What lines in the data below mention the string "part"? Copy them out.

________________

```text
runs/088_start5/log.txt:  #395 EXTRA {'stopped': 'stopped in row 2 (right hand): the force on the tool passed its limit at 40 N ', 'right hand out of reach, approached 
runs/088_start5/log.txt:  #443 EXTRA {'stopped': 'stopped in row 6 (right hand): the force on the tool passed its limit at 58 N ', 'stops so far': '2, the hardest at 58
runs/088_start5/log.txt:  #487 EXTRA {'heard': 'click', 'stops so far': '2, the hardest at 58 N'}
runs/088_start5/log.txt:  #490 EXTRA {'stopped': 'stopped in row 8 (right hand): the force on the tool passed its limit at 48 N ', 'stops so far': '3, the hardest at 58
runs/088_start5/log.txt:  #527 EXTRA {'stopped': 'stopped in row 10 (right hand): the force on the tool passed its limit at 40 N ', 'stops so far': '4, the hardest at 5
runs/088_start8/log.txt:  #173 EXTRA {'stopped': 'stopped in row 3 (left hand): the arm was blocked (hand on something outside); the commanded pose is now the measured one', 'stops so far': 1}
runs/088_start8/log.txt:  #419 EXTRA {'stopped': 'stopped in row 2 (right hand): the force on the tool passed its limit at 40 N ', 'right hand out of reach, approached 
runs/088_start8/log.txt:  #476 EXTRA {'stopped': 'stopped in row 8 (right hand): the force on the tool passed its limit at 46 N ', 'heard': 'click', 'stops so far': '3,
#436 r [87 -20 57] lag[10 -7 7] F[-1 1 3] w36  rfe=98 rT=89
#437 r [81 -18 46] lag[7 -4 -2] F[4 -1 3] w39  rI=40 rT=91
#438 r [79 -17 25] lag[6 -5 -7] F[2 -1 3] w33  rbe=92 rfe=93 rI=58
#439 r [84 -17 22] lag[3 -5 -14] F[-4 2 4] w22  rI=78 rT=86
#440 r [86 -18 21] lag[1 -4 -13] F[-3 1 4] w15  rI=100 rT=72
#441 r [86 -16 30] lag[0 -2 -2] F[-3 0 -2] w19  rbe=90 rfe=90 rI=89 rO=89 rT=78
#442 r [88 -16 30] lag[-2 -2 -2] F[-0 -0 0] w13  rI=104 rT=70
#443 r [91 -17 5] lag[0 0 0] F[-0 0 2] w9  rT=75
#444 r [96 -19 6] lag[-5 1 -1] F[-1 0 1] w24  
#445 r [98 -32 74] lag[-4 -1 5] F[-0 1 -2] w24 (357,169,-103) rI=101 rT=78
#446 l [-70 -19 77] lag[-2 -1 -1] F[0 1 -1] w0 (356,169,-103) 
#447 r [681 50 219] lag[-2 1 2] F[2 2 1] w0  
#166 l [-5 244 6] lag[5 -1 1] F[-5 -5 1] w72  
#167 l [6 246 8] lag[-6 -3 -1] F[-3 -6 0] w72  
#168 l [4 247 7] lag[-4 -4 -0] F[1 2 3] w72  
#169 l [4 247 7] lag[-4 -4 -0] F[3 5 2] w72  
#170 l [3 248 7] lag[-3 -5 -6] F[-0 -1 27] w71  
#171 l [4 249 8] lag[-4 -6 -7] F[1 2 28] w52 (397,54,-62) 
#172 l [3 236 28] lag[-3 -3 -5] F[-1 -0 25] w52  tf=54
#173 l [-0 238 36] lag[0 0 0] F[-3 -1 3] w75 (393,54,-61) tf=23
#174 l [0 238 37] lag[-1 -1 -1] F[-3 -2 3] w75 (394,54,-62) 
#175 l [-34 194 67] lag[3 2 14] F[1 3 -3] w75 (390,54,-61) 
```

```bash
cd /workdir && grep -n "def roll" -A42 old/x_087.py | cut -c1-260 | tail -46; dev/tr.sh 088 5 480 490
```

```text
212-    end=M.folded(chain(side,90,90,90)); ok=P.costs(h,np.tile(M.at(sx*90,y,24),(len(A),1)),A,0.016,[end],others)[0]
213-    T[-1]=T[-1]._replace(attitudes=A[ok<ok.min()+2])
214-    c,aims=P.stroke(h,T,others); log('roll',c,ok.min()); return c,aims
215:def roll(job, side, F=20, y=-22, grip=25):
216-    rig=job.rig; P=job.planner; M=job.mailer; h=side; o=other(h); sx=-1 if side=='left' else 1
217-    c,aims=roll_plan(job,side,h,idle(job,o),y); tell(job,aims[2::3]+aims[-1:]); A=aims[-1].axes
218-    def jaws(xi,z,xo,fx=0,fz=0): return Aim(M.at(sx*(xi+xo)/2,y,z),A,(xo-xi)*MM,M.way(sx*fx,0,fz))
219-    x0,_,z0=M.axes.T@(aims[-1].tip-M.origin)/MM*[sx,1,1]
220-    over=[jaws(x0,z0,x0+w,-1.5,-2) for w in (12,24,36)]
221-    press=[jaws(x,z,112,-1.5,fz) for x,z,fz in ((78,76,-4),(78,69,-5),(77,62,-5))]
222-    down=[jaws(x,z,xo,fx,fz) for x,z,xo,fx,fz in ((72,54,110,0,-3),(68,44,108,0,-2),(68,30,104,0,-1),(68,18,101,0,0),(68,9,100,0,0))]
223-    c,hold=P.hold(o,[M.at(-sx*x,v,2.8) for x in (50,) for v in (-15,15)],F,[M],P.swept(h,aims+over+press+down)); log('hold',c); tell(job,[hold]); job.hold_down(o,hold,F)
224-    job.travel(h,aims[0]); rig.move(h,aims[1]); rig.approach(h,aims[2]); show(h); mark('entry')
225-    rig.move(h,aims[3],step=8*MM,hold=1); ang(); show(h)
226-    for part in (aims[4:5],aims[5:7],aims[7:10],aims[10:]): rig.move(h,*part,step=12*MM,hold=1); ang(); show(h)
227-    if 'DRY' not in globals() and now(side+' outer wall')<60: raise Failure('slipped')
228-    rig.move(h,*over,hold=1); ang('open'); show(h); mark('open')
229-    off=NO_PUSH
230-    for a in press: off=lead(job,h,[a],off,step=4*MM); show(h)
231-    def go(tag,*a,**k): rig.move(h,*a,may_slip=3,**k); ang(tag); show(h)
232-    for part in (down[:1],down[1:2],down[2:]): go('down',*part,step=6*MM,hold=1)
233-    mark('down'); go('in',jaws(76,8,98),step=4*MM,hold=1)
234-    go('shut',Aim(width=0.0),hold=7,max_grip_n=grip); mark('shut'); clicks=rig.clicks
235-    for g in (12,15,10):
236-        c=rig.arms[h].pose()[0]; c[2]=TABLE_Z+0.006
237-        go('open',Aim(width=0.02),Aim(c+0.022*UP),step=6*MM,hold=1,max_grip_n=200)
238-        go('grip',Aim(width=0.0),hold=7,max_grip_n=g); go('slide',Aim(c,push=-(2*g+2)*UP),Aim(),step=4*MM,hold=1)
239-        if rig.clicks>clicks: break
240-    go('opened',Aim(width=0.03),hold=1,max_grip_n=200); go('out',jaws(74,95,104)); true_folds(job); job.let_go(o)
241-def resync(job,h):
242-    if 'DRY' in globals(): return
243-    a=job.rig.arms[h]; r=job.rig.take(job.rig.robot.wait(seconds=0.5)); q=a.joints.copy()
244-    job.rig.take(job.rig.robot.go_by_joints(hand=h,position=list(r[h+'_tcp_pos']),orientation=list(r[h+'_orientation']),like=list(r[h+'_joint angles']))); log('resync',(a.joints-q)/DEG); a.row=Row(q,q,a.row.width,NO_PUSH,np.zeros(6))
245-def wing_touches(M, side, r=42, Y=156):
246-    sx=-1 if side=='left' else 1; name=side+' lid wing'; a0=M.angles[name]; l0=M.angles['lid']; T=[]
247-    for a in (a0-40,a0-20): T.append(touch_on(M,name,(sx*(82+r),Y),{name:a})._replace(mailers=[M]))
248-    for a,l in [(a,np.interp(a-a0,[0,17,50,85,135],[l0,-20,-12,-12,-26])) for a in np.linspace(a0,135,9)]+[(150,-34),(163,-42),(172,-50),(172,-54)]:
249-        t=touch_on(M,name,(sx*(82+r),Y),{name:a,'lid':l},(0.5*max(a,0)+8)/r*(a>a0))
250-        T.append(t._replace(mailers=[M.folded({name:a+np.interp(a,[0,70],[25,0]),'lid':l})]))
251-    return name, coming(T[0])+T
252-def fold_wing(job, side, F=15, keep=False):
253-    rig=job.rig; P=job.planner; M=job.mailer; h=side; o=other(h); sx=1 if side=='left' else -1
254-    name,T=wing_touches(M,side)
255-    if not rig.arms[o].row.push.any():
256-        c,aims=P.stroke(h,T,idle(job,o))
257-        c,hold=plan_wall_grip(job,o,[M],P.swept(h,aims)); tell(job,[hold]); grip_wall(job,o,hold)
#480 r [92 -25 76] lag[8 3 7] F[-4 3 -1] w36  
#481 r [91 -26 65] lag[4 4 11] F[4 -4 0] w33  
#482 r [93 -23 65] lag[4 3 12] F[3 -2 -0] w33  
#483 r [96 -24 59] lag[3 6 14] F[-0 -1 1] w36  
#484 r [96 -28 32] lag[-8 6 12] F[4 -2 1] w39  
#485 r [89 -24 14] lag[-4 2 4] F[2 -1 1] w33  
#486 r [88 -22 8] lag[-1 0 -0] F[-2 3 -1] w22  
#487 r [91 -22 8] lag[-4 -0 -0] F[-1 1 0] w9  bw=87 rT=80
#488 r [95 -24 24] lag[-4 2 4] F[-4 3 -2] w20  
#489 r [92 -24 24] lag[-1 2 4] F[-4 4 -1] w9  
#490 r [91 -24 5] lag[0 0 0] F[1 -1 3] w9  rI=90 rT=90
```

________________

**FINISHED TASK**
226-    for part in (aims[4:5],aims[5:7],aims[7:10],aims[10:]): rig.move(h,*part,step=12*MM,hold=1); ang(); show(h)
232-    for part in (down[:1],down[1:2],down[2:]): go('down',*part,step=6*MM,hold=1)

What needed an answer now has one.